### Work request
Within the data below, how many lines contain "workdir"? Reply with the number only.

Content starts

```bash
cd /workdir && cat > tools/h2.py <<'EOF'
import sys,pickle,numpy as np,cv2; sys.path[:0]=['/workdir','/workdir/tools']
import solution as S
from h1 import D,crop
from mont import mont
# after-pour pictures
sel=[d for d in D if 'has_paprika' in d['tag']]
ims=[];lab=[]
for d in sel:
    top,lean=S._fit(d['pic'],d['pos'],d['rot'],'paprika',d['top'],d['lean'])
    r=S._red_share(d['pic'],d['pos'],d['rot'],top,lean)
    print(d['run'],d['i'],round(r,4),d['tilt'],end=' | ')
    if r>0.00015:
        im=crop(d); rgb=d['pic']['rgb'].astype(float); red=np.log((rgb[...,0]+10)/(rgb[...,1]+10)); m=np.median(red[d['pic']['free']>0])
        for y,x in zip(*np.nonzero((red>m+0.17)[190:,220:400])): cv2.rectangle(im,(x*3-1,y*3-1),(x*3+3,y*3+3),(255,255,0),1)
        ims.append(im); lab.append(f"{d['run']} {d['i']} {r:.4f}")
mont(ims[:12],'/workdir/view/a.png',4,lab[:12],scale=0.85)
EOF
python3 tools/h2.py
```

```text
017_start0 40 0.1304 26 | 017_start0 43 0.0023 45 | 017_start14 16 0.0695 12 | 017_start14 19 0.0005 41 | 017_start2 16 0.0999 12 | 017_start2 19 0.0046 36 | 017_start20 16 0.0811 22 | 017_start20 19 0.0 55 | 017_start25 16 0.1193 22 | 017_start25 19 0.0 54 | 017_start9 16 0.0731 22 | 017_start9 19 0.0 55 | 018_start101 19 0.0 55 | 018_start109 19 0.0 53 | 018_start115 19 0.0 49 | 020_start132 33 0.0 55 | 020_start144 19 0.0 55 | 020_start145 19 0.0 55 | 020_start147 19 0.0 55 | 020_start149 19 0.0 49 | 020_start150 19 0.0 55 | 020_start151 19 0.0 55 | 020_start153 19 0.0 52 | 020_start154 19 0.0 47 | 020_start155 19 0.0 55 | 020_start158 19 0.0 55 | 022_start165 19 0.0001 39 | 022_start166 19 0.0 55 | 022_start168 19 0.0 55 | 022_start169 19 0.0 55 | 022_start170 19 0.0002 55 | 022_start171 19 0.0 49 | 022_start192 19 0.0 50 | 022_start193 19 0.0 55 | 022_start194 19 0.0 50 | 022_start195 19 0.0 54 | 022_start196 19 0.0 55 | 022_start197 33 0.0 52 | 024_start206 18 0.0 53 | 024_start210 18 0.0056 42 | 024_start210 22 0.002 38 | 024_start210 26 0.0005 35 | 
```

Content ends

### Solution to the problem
3